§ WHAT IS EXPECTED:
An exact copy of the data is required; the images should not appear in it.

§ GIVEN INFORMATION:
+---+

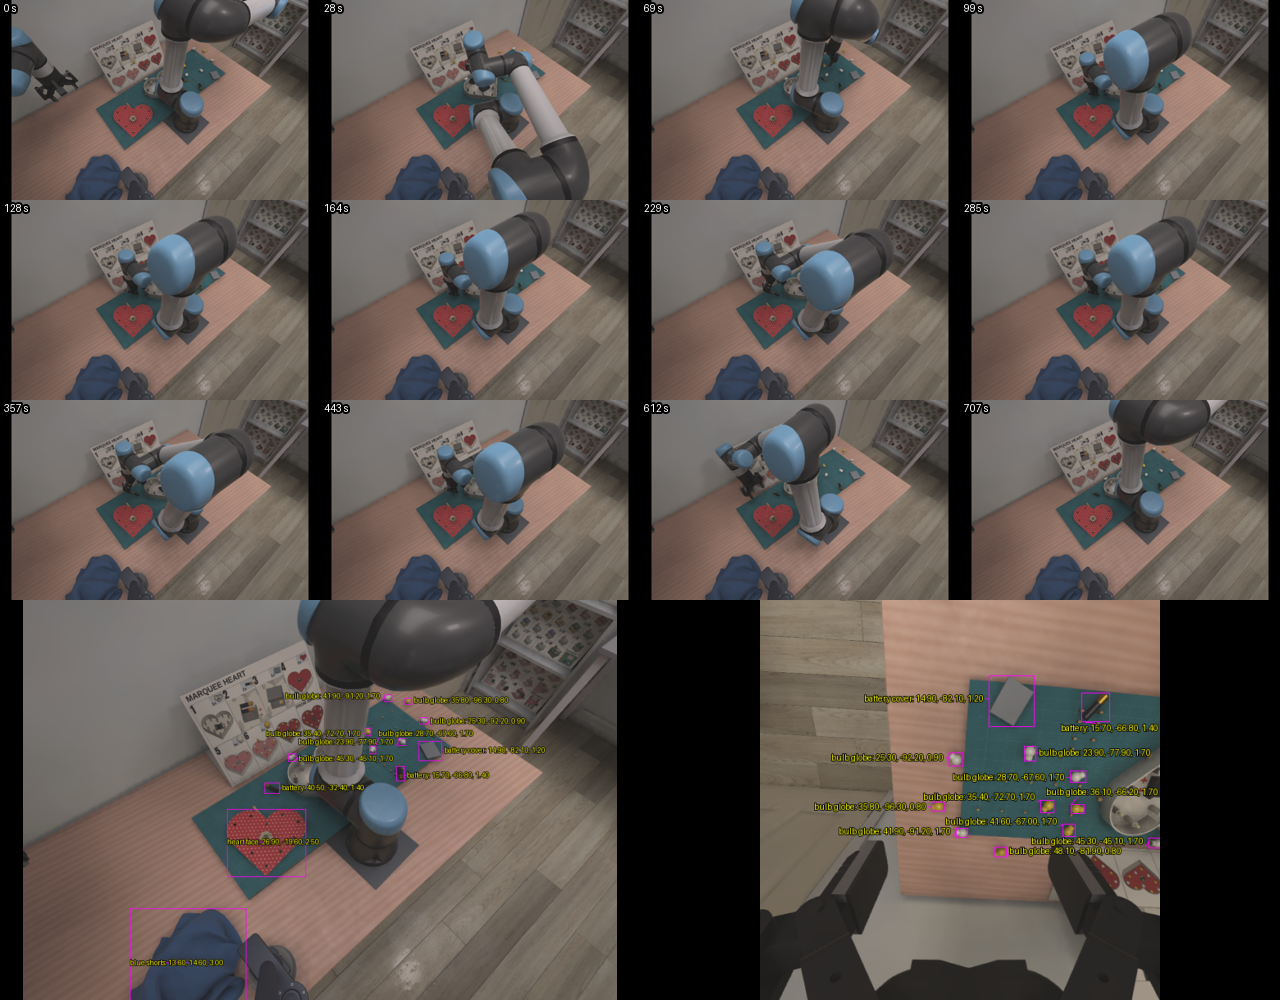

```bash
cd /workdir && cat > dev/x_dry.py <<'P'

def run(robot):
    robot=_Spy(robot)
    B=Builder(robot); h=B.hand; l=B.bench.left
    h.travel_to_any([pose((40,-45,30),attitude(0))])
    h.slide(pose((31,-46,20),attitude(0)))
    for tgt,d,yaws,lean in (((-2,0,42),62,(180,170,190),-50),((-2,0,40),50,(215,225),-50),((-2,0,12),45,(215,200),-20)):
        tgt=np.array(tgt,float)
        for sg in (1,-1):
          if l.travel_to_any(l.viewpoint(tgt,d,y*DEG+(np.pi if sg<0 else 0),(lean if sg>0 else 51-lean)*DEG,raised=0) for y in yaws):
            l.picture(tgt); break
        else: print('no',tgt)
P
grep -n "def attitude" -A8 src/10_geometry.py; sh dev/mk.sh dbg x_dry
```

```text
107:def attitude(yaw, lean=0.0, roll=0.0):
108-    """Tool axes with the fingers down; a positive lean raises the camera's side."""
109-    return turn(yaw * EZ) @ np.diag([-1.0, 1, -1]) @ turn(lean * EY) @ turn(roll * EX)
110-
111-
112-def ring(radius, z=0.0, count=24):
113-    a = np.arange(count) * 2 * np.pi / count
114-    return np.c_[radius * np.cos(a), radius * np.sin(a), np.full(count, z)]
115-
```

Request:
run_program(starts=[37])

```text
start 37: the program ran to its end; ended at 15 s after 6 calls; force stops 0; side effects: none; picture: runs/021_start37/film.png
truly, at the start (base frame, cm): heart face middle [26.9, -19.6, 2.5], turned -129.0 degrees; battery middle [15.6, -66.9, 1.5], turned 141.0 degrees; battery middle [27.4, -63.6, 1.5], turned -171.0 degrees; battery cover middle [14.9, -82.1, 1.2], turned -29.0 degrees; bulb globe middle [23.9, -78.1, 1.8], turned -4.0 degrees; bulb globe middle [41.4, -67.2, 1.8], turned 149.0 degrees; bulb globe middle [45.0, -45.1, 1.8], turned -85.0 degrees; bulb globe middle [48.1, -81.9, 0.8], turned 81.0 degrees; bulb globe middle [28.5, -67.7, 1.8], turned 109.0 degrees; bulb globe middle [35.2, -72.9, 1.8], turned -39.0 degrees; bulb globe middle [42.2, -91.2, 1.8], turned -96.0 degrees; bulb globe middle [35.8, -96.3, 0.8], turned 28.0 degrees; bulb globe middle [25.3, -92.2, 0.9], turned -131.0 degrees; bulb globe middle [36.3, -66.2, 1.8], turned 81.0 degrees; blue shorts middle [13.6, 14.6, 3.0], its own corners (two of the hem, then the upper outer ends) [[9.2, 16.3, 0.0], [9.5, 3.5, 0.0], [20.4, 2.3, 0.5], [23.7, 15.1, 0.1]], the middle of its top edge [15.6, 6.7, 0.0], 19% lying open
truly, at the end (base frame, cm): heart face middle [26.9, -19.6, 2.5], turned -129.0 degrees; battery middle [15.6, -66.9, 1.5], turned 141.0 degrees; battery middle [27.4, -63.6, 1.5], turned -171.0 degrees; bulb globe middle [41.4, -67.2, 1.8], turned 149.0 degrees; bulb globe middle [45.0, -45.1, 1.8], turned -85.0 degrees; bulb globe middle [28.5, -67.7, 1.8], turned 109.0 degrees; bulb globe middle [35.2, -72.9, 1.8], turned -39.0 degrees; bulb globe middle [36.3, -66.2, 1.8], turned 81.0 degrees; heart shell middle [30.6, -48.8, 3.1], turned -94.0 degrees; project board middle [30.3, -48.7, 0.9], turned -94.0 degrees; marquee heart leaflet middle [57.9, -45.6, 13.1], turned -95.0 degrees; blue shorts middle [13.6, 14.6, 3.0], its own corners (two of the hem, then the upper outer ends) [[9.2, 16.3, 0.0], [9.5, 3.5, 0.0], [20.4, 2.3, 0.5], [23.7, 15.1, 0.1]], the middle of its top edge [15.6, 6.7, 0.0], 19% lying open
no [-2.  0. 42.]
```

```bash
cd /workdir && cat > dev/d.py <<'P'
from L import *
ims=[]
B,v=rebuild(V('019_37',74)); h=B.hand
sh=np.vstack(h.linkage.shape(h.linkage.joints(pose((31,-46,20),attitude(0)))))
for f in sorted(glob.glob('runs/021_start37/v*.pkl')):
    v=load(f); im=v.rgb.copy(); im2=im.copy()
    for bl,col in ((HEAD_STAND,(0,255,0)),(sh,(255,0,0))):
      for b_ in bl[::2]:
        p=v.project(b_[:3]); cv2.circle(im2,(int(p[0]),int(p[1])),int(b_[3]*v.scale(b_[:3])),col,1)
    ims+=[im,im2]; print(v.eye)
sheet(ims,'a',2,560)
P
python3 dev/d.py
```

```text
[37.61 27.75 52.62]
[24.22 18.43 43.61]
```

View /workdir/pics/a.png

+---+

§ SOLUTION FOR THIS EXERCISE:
```bash
cd /workdir && cat > dev/x_dry.py <<'P'

def run(robot):
    robot=_Spy(robot)
    B=Builder(robot); h=B.hand; l=B.bench.left
    h.travel_to_any([pose((40,-45,30),attitude(0))])
    h.slide(pose((31,-46,20),attitude(0)))
    for tgt,d,yaws,lean in (((-2,0,42),62,(180,170,190),-50),((-2,0,40),50,(215,225),-50),((-2,0,12),45,(215,200),-20)):
        tgt=np.array(tgt,float)
        for sg in (1,-1):
          if l.travel_to_any(l.viewpoint(tgt,d,y*DEG+(np.pi if sg<0 else 0),(lean if sg>0 else 51-lean)*DEG,raised=0) for y in yaws):
            l.picture(tgt); break
        else: print('no',tgt)
P
grep -n "def attitude" -A8 src/10_geometry.py; sh dev/mk.sh dbg x_dry
```

```text
107:def attitude(yaw, lean=0.0, roll=0.0):
108-    """Tool axes with the fingers down; a positive lean raises the camera's side."""
109-    return turn(yaw * EZ) @ np.diag([-1.0, 1, -1]) @ turn(lean * EY) @ turn(roll * EX)
110-
111-
112-def ring(radius, z=0.0, count=24):
113-    a = np.arange(count) * 2 * np.pi / count
114-    return np.c_[radius * np.cos(a), radius * np.sin(a), np.full(count, z)]
115-
```

Request:
run_program(starts=[37])

```text
start 37: the program ran to its end; ended at 15 s after 6 calls; force stops 0; side effects: none; picture: runs/021_start37/film.png
truly, at the start (base frame, cm): heart face middle [26.9, -19.6, 2.5], turned -129.0 degrees; battery middle [15.6, -66.9, 1.5], turned 141.0 degrees; battery middle [27.4, -63.6, 1.5], turned -171.0 degrees; battery cover middle [14.9, -82.1, 1.2], turned -29.0 degrees; bulb globe middle [23.9, -78.1, 1.8], turned -4.0 degrees; bulb globe middle [41.4, -67.2, 1.8], turned 149.0 degrees; bulb globe middle [45.0, -45.1, 1.8], turned -85.0 degrees; bulb globe middle [48.1, -81.9, 0.8], turned 81.0 degrees; bulb globe middle [28.5, -67.7, 1.8], turned 109.0 degrees; bulb globe middle [35.2, -72.9, 1.8], turned -39.0 degrees; bulb globe middle [42.2, -91.2, 1.8], turned -96.0 degrees; bulb globe middle [35.8, -96.3, 0.8], turned 28.0 degrees; bulb globe middle [25.3, -92.2, 0.9], turned -131.0 degrees; bulb globe middle [36.3, -66.2, 1.8], turned 81.0 degrees; blue shorts middle [13.6, 14.6, 3.0], its own corners (two of the hem, then the upper outer ends) [[9.2, 16.3, 0.0], [9.5, 3.5, 0.0], [20.4, 2.3, 0.5], [23.7, 15.1, 0.1]], the middle of its top edge [15.6, 6.7, 0.0], 19% lying open
truly, at the end (base frame, cm): heart face middle [26.9, -19.6, 2.5], turned -129.0 degrees; battery middle [15.6, -66.9, 1.5], turned 141.0 degrees; battery middle [27.4, -63.6, 1.5], turned -171.0 degrees; bulb globe middle [41.4, -67.2, 1.8], turned 149.0 degrees; bulb globe middle [45.0, -45.1, 1.8], turned -85.0 degrees; bulb globe middle [28.5, -67.7, 1.8], turned 109.0 degrees; bulb globe middle [35.2, -72.9, 1.8], turned -39.0 degrees; bulb globe middle [36.3, -66.2, 1.8], turned 81.0 degrees; heart shell middle [30.6, -48.8, 3.1], turned -94.0 degrees; project board middle [30.3, -48.7, 0.9], turned -94.0 degrees; marquee heart leaflet middle [57.9, -45.6, 13.1], turned -95.0 degrees; blue shorts middle [13.6, 14.6, 3.0], its own corners (two of the hem, then the upper outer ends) [[9.2, 16.3, 0.0], [9.5, 3.5, 0.0], [20.4, 2.3, 0.5], [23.7, 15.1, 0.1]], the middle of its top edge [15.6, 6.7, 0.0], 19% lying open
no [-2.  0. 42.]
```

```bash
cd /workdir && cat > dev/d.py <<'P'
from L import *
ims=[]
B,v=rebuild(V('019_37',74)); h=B.hand
sh=np.vstack(h.linkage.shape(h.linkage.joints(pose((31,-46,20),attitude(0)))))
for f in sorted(glob.glob('runs/021_start37/v*.pkl')):
    v=load(f); im=v.rgb.copy(); im2=im.copy()
    for bl,col in ((HEAD_STAND,(0,255,0)),(sh,(255,0,0))):
      for b_ in bl[::2]:
        p=v.project(b_[:3]); cv2.circle(im2,(int(p[0]),int(p[1])),int(b_[3]*v.scale(b_[:3])),col,1)
    ims+=[im,im2]; print(v.eye)
sheet(ims,'a',2,560)
P
python3 dev/d.py
```

```text
[37.61 27.75 52.62]
[24.22 18.43 43.61]
```

View /workdir/pics/a.png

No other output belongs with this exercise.